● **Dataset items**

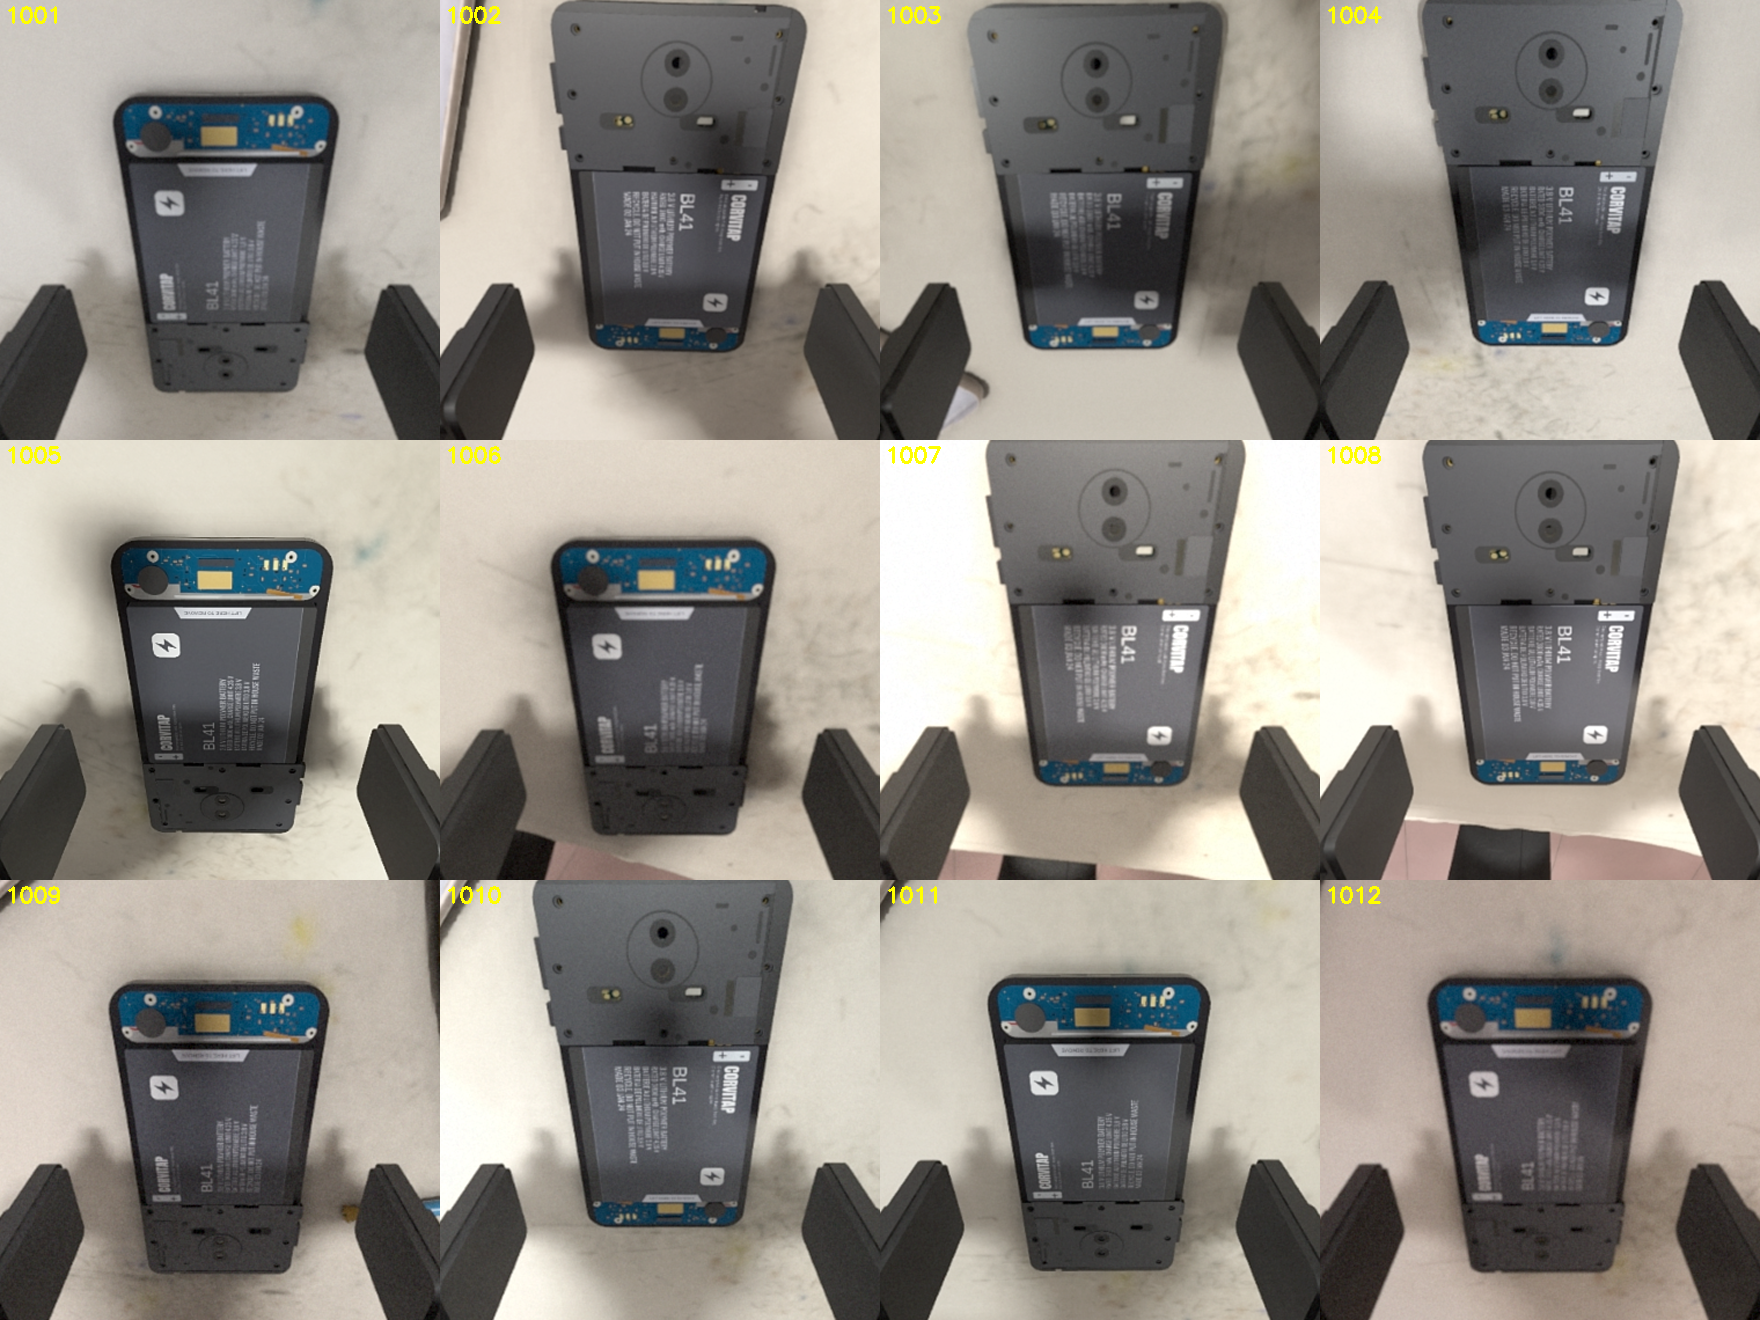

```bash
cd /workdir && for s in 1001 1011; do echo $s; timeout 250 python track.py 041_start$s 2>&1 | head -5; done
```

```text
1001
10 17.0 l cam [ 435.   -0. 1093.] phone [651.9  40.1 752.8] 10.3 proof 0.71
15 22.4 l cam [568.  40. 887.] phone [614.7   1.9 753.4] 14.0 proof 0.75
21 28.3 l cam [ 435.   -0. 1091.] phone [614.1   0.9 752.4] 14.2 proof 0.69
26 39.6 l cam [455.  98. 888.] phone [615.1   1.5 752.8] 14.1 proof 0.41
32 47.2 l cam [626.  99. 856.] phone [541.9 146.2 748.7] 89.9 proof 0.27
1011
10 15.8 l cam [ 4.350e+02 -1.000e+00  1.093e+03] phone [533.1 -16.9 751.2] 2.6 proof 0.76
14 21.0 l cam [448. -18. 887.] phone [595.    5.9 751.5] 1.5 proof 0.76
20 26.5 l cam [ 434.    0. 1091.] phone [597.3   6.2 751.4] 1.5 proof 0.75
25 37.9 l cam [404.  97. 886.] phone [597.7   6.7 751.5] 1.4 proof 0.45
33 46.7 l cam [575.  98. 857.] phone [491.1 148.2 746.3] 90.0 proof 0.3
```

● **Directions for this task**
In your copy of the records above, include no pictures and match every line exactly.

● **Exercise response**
```bash
cd /workdir && for s in 1001 1011; do echo $s; timeout 250 python track.py 041_start$s 2>&1 | head -5; done
```

```text
1001
10 17.0 l cam [ 435.   -0. 1093.] phone [651.9  40.1 752.8] 10.3 proof 0.71
15 22.4 l cam [568.  40. 887.] phone [614.7   1.9 753.4] 14.0 proof 0.75
21 28.3 l cam [ 435.   -0. 1091.] phone [614.1   0.9 752.4] 14.2 proof 0.69
26 39.6 l cam [455.  98. 888.] phone [615.1   1.5 752.8] 14.1 proof 0.41
32 47.2 l cam [626.  99. 856.] phone [541.9 146.2 748.7] 89.9 proof 0.27
1011
10 15.8 l cam [ 4.350e+02 -1.000e+00  1.093e+03] phone [533.1 -16.9 751.2] 2.6 proof 0.76
14 21.0 l cam [448. -18. 887.] phone [595.    5.9 751.5] 1.5 proof 0.76
20 26.5 l cam [ 434.    0. 1091.] phone [597.3   6.2 751.4] 1.5 proof 0.75
25 37.9 l cam [404.  97. 886.] phone [597.7   6.7 751.5] 1.4 proof 0.45
33 46.7 l cam [575.  98. 857.] phone [491.1 148.2 746.3] 90.0 proof 0.3
```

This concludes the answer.